The Jefferson Bible: Q & A with Peter Manseau
October 8, 2020

Thomas Jefferson created “The Life and Morals of Jesus of Nazareth,” widely known as “The Jefferson Bible” in 1920, ten years after he completed his second term as President of the United States. Using a penknife and glue, Jefferson created a new testament that focused on Jesus’s moral teachings, removing stories about miracles and divinity. In a new book titled: The Jefferson Bible: A Biography, Peter Manseau, the Lilly Endowment Curator of American Religious History at the Smithsonian, tells the story of the Jefferson Bible, and how it has been perceived throughout generations of Americans.
In an email Q&A with Interfaith America’s Editor, Paul Brandeis Raushenbush, Manseau explains the genesis of The Jefferson Bible and how it continues to resonate in our time.
What was the context in which the Jefferson Bible came to be, and what was Jefferson trying to accomplish?
Jefferson was just about the least likely person to take a knife to scripture. He was a lifelong Anglican, born into the established church of the colony of Virginia, a respected land-owning vestryman who supported local churches, clergy, and conventional religious projects in a variety of ways. Yet seeing the conflicts between the sects of his day made him keenly aware that there was a great variety of religious perspectives that must be considered in the young United States. He was also deeply shaped by the ideals of the Enlightenment, the notion that received wisdom should not be taken at face value but tested and confirmed. Through the last two decades of his life, Jefferson sought to apply this understanding to Christian tradition; he believed that by viewing the Gospels through the lens of reason, he could set aside the miraculous and supernatural elements in order to arrive at what he thought Jesus truly was: a great moral teacher. To test this theory, he performed the experiment of radically editing the Bible, cutting it apart and pasting it back together to craft a testament he could wholeheartedly believe in, which he called The Life and Morals of Jesus of Nazareth — the book we know as the Jefferson Bible today.
Was it viewed as ‘heretical’ at the time, taking out all the references of Jesus as Divine? And did Jefferson view this as a way to ‘universalize’ the teachings?
The Jefferson Bible surely would’ve been seen as heretical or worse if he had let it become widely known. However, Jefferson had endured enough questions about his religious proclivities through the years that he knew to keep his scripture redaction secret. Only a few trusted friends knew about his desire to reduce the Gospels to their core teachings. Already it had been said that he represented the desire for religion to have no role in American public life — “Jefferson and No God,” as the famous phrase of the election of 1800 put it. He assumed, rightly, that the Life and Morals of Jesus of Nazareth would have been taken as proof. Yet really his desire was not to undercut Christian influence but to show how Jesus should be considered alongside history’s other great teachers. Jefferson believed figures like Jesus and Socrates, for example, had much to say to each other, and that a conversation between their doctrines would enrich humanity.
There is a re-examination of Jefferson’s morals in light of his being a slave owner – does the Jefferson Bible reveal any clues as to how he could maintain this moral hypocrisy?

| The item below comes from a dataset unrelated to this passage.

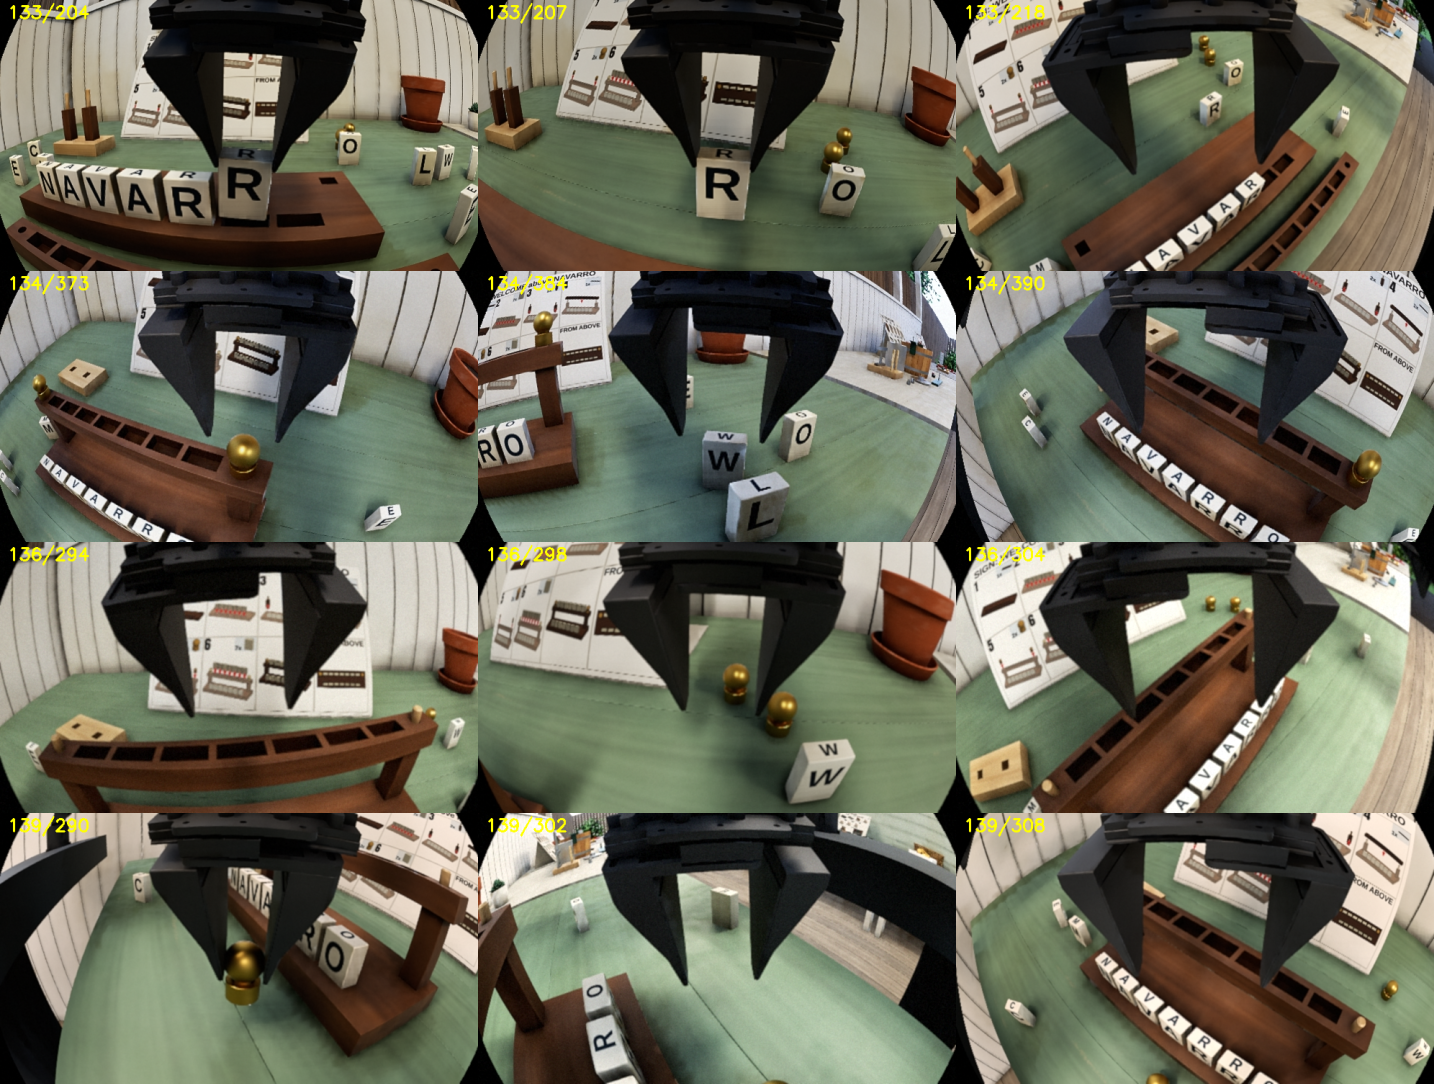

Jefferson’s enslavement of hundreds of men, women, and children is often explained through the logic of his being a man of his time. Yet the Jefferson Bible shows that in many ways he was decidedly not a man of his time. In matters of religion he was among the most forward-thinking of his contemporaries, able to recognize the value to society of having many different religious perspectives in conversation with each other. All of this makes it far more difficult to excuse his immoral participation in slavery as being unavoidable in the time and place where he lived. At the same time, it is important to remember that everything we know about Jefferson would not have been possible without the institution of slavery– there is no Jefferson as we know him without it, and there is no Jefferson Bible.
Are there parallels to the Jefferson Bible in other traditions? What does it say for how people might be considering religion today in a time of rising secularism?
A few years ago the American Humanist Association published a book they called A Jefferson Bible for the 21st Century, in which they applied Jefferson’s razor to scriptures from a number of religions, choosing the “best” and the “worst” examples from the texts of Judaism, Islam, Buddhism, Hinduism, and Mormonism, along with Christianity. It was an interesting experiment, but it mostly showed how Jefferson’s project can’t easily be separated from the historical context in which it was made. His desire to reconcile Christianity with the Enlightenment emerged as much from his own personal experiences as from the broader culture of which he was a part, and so it is not as universally applicable as some might hope. That said, it is the case that, particularly in secular and pluralistic countries like ours should be, many have a sincere longing to reduce the teachings of various traditions to their core elements in order to find paths toward an agreement. The Jefferson Bible points toward the limits of this approach. So much can be lost or obscured in the effort to transform religious traditions. From the perspective of interfaith engagement, it is often better to grapple with traditions on their own terms than to force them into shapes closer to our assumptions of what they should be.